Assessing detergent-mediated virus inactivation, protein stability, and impurity clearance in biologics downstream processes.

Detergent-mediated virus inactivation (VI) provides a valuable orthogonal strategy for viral clearance in mammalian processes, in particular for next-generation continuous manufacturing. Furthermore, there exists an industry-wide need to replace the conventionally employed detergent Triton X-100 with eco-friendly alternatives. However, given Triton X-100 has been the gold standard for VI due its minimal impact on protein stability and high inactivation efficacy, inactivation by other eco-friendly detergents and its impact on protein stability is not well understood. In this study, the sugar-based detergent commonly used in membrane protein purification, n-dodecyl-ß- d-maltoside was found to be a promising alternative for VI. We investigated a panel of detergents to compare the relative VI efficacy, impact on therapeutic quality attributes, and clearance of the VI agent and other impurities through subsequent chromatographic steps. Detergent-mediated inactivation and protein stability showed comparable trends to low pH inactivation.
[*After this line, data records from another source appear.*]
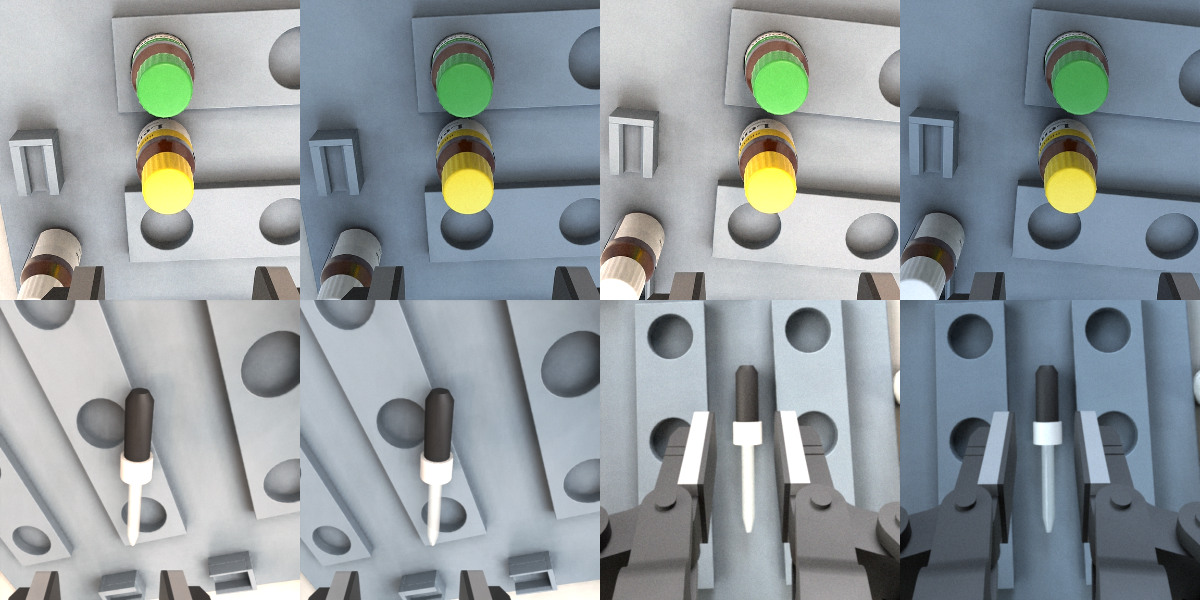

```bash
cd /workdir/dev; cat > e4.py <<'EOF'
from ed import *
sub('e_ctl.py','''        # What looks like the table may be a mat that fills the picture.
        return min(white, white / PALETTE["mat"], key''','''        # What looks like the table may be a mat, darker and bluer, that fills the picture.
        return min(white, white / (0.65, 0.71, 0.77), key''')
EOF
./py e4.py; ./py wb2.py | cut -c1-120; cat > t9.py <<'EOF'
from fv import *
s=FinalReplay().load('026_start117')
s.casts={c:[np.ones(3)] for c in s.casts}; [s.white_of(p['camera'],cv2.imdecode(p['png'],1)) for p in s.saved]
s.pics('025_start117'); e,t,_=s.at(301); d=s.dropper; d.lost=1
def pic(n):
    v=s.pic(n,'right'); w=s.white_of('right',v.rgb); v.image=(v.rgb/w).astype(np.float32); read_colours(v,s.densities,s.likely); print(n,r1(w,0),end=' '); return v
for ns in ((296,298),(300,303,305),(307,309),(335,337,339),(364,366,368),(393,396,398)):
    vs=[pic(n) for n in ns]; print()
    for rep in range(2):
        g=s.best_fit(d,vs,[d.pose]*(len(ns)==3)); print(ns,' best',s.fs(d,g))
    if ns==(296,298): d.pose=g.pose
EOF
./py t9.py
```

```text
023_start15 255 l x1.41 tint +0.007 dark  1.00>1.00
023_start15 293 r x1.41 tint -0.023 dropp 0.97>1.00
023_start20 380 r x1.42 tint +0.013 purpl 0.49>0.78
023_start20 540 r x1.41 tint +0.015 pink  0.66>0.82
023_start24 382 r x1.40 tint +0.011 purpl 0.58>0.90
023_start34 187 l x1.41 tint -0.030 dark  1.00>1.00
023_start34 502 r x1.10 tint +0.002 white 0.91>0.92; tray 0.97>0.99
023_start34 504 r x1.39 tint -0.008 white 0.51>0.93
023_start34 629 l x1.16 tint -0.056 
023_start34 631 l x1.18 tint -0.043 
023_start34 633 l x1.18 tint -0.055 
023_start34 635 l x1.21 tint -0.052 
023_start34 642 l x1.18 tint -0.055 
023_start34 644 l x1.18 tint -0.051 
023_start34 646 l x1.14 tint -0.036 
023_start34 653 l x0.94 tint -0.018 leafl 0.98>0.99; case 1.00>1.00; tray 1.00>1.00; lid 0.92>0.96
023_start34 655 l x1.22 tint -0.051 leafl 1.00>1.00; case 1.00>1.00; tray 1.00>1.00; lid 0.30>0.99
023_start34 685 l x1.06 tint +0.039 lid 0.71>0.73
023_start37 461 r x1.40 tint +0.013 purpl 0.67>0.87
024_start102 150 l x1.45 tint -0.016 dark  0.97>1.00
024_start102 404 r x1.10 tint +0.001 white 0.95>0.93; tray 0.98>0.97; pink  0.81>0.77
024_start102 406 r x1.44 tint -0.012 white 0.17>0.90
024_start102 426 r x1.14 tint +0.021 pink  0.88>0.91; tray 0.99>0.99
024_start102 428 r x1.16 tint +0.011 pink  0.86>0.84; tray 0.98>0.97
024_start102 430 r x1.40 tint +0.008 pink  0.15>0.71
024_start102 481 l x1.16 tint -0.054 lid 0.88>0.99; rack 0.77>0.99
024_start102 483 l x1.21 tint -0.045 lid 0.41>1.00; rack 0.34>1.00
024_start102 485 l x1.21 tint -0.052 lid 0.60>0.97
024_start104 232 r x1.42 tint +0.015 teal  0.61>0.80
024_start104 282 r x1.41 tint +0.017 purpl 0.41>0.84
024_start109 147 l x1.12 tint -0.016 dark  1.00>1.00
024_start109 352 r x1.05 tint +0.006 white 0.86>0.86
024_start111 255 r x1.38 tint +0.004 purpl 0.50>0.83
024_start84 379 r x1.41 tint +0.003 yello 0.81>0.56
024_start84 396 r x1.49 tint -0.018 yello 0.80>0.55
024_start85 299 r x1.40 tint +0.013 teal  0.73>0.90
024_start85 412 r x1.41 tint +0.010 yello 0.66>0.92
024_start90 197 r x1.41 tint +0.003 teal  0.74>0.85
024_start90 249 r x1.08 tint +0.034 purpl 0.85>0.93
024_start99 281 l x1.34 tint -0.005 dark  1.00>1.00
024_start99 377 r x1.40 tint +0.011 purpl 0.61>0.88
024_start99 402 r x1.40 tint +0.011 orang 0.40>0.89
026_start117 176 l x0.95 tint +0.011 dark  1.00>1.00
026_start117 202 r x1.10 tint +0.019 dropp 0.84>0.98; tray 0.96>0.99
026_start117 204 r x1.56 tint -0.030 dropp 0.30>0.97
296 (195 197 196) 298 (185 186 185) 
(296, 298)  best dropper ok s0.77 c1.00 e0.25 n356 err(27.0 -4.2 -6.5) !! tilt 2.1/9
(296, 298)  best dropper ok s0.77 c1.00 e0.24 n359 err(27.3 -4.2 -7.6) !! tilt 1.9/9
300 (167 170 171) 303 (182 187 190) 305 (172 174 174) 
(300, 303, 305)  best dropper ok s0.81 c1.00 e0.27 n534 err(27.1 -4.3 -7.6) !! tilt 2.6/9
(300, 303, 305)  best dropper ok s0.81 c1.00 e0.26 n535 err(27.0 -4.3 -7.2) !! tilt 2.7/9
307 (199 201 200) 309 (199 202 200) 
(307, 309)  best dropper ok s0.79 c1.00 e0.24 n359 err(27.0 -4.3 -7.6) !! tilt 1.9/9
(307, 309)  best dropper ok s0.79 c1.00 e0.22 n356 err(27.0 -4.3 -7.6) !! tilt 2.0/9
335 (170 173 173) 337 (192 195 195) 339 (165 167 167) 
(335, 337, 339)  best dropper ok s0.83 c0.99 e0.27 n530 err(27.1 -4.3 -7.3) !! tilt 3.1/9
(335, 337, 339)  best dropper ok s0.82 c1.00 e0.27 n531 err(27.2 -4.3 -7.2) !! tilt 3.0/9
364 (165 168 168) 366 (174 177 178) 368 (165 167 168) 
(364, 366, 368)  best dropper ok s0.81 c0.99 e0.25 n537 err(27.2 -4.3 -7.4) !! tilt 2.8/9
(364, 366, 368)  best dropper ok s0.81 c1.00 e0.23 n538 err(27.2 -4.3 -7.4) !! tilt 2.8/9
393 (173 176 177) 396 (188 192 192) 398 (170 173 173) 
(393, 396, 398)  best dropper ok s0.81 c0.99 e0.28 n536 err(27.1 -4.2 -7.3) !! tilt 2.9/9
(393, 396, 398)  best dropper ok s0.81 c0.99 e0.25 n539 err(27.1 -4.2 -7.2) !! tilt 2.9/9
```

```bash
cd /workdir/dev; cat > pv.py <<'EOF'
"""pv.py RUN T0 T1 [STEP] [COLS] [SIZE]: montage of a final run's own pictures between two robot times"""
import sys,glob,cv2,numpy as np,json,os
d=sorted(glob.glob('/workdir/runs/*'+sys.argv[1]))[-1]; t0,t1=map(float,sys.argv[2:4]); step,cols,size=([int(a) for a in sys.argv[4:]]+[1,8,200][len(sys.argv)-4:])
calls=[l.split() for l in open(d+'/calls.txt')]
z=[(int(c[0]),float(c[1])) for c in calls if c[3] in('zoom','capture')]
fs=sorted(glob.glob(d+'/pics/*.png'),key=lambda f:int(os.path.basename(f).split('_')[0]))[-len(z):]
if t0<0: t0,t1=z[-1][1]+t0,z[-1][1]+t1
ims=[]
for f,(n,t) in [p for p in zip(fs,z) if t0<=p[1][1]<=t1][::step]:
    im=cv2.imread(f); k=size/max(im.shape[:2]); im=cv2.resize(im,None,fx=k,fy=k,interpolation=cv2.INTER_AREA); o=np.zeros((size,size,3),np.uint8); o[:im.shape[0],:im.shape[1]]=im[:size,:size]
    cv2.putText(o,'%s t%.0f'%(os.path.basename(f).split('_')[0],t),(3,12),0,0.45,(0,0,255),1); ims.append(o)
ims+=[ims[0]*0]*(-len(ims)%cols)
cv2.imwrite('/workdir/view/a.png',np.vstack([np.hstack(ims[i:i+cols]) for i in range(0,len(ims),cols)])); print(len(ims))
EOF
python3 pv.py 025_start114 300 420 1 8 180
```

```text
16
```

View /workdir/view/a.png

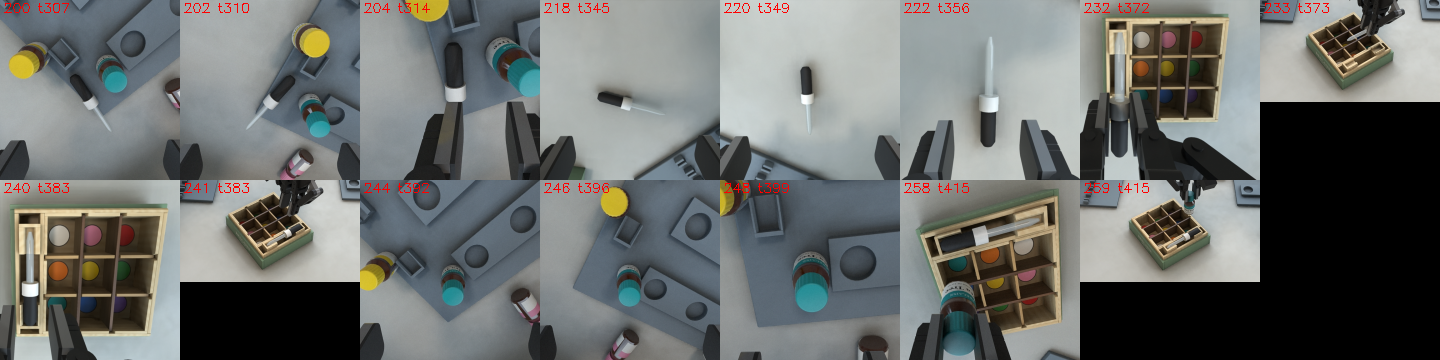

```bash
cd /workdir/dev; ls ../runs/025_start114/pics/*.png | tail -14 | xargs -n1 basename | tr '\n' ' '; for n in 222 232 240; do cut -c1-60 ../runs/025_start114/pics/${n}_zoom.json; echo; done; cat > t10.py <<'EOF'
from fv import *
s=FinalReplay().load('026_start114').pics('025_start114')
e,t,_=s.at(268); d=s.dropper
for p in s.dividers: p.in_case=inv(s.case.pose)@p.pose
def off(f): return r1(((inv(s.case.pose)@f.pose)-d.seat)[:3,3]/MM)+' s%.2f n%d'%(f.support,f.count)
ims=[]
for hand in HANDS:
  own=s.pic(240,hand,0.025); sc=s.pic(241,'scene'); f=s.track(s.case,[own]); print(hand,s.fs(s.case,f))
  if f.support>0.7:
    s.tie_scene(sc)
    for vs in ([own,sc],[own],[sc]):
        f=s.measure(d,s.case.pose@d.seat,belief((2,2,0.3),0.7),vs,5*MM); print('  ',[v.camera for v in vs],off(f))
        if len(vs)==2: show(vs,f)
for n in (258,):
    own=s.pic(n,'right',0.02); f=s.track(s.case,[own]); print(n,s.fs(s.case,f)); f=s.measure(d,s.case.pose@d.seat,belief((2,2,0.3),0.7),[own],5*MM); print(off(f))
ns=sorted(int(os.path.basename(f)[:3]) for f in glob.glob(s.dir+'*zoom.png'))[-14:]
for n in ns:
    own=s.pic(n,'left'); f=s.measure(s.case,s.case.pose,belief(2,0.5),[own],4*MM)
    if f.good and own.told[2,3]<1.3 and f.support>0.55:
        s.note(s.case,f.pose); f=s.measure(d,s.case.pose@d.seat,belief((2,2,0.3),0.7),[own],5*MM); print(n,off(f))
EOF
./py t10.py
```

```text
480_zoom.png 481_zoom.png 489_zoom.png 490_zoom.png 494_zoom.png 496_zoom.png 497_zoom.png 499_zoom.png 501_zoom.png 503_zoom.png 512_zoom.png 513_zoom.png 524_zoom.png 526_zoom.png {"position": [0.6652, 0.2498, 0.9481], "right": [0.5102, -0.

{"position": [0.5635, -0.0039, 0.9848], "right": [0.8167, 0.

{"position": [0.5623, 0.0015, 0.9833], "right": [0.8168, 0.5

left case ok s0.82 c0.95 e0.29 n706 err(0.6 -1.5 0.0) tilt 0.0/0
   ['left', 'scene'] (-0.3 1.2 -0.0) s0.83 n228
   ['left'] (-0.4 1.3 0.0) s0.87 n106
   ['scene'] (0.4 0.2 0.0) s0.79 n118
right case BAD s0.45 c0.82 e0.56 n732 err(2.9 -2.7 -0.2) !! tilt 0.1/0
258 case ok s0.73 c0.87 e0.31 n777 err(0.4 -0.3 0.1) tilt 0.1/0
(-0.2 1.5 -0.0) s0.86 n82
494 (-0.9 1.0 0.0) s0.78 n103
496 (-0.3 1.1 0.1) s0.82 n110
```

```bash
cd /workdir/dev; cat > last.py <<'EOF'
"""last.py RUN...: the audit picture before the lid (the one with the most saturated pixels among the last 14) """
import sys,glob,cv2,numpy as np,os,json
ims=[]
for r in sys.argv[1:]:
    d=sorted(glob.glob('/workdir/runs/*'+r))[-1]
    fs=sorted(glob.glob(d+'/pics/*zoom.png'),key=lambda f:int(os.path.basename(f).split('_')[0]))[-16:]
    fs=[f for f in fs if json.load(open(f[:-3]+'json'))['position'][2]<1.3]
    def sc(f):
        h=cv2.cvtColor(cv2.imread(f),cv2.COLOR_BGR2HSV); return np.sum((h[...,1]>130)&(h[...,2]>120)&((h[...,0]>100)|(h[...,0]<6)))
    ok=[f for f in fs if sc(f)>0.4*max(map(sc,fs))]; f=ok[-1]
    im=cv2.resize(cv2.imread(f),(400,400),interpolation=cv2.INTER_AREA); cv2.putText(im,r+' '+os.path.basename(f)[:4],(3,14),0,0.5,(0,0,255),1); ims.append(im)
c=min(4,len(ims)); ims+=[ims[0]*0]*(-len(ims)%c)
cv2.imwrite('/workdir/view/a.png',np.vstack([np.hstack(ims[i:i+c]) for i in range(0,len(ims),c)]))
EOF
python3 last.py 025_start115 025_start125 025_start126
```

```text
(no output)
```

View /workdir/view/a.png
Using experimental and modeling data, we found detergent-mediated product aggregation and its kinetics to be driven by extrinsic factors such as detergent and protein concentration. Detergent-mediated aggregation was also impacted by an initial aggregation level as well as intrinsic factors such as the protein sequence and detergent hydrophobicity, and critical micelle concentration. Knowledge gained here on factors driving product stability and VI provides valuable insight to design, standardize, and optimize conditions (concentration and duration of inactivation) for screening of detergent-mediated VI.